On average, the US spends twice as much as other developed countries on healthcare.
But even though US citizens pay more for healthcare, they get less of it, resulting in a lowly 37th place ranking among healthcare systems in the world, according to a study by the World Health Organization based on quality and fairness.
What the socialists in Washington are giving us is more of the problem: more bureaucrats, more administrators, more insurance... most emphatically not more doctors and nurses.
The Al Jazeera article goes on to extol the benefits of socialized medicine.
The fact of the matter is that this is everything that was wrong with the Soviet Union, this is everything that is still wrong with Cuba....
Wait until the problem gets worse, and they begin to....
But wait, wait! I cannot divulge what the future holds.
Let us instead consider the past:
The NHS cannot, and never has been able to, offer every treatment to everyone who needs it.
The NHS is funded from taxes, and it spends more than £42bn every year - £779 for every person in the UK. But it is not a bottomless pit of funds and some treatments have to be restricted.
Raising taxes to pay for every possible need is politically unthinkable, as it would require a massive increase in income tax to raise enough revenue to make a significant difference to spending.
This means some treatments have to be restricted, or rationed.
Rationed healthcare?
But of course!
The healthcare climate in the United Kingdom is insular. It lives in a storm zone of its own creation: the National Health Service.

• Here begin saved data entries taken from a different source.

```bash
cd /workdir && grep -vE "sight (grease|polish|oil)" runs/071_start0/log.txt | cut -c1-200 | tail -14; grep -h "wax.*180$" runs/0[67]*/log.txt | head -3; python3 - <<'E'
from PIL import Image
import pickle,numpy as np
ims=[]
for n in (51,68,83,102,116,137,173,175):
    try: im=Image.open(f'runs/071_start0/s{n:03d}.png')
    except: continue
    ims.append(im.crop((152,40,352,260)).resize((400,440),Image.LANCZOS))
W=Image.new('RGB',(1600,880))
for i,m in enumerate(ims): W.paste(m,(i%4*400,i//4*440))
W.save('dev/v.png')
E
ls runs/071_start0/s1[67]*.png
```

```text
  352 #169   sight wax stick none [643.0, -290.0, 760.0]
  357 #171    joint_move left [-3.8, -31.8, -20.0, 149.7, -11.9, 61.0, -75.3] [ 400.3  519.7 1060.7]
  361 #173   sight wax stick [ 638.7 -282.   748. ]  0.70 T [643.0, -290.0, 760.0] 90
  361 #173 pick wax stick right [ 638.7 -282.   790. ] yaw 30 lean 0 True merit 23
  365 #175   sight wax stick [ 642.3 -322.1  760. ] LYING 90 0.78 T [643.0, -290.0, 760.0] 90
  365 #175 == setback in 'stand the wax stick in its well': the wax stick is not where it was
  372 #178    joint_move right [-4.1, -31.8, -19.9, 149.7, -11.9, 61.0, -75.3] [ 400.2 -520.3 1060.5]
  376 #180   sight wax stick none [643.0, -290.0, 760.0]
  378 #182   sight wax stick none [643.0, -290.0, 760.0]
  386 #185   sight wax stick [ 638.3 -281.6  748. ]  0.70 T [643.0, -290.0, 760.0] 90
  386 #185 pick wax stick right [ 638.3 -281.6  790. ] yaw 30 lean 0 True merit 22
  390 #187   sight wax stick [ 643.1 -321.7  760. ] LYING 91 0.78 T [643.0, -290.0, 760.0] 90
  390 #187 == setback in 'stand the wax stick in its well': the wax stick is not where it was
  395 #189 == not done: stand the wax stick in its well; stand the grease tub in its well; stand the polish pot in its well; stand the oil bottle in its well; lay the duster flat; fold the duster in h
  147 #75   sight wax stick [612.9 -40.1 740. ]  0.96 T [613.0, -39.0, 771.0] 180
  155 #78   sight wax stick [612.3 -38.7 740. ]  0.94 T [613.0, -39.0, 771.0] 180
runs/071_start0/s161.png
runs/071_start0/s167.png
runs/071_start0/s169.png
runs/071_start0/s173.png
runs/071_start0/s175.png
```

Everything revolves around the myth of the NHS. In politics, openly expressed doubts about its absolute and eternal validity will cast a politician into outer darkness. Even the Thatcher government—the most radical in the UK since the Attlee government of 1945-50 which set up the NHS—had to struggle desperately to prove to an incredulous electorate in the 1980s that 'The NHS is safe in our hands'. Belief in a myth will permit the faithful to discount reality. That is not being flippant. The rationing climate in the UK is tied to the myth of the NHS, its inviolability, and its ultimate sanctity in the eyes of the people and of health experts alike. The myth dictates that rationing is worth enduring if it will help to keep the NHS virginally 'intact'. Of course, everybody knows that the NHS is underfunded and that rationing is therefore inevitable. All that is required of the experts is that they should tell us how to ration health care fairly and effectively.
Rationing healthcare fairly and effectively means deciding who lives, and who dies.